PROFILES IN EDUCATION: President Paul Le Clerc
New York Public Library: Key to City’s Future
By Lisa K. Winkler
“The New York Public Library must remain a major player in developing human capital in the city,” said President Paul LeClerc, noting that other nations are investing heavily in education. “We need to provide services to our clients so New York City can maintain its position as a global leader, he told Education Update in a recent interview.
With its 90 branches, more than 14 million visitors, and another 22 million electronic readers, the library continues to address the needs of the city’s diverse population. Through surveys and soliciting input from users, the library has strived to deliver to patrons what they want. “It’s a lot about shifting attitudes. We no longer just stock a library with what we think it needs. Instead, we try to deliver specific resources to each neighborhood branch,” said LeClerc.

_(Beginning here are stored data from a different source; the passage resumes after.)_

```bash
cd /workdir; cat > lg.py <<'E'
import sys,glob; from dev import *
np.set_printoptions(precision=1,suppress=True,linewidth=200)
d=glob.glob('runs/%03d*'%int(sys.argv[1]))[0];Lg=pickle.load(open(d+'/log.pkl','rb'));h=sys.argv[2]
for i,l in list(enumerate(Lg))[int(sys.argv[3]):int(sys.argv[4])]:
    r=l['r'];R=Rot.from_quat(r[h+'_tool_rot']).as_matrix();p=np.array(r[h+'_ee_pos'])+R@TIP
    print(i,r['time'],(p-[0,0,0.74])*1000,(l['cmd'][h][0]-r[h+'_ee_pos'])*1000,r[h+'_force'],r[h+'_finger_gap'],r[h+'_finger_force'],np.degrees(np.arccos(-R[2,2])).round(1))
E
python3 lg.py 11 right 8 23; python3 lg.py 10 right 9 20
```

The Bronx Library Center, opened a year ago, is an example of how the local population has determined programs and services. Teenagers are using the libraries more than ever, said LeClerc, noting that the library enlists their assistance in planning spaces, including areas for playing music. The idea that libraries and books are the thing of the past, is a myth, he said. In reality, the libraries and all the activities and resources, are in high demand, serving more than 30,000 school children daily in after school programs and as homework centers. Teens are hired as computer pages to assist patrons with internet and other computer uses.
Rapid technological developments present additional challenges to the library. “Libraries are in the single most important transition period since Gutenberg,” said LeClerc, referring to Germany’s Johann Gutenberg, credited with inventing the printing press in 1440. “We’re in an era of radical change in how information is distributed, and we’re seeing a shift in how younger generations access information.”
While LeClerc believes books and print materials will continue to thrive, he’s adamant about the library strengthening its electronic presence. One idea LeClerc has is to encourage teachers to place curriculum materials on the library’s website, granting global access, and establishing interactions, perhaps through blogs, for teachers to further exchange ideas and materials.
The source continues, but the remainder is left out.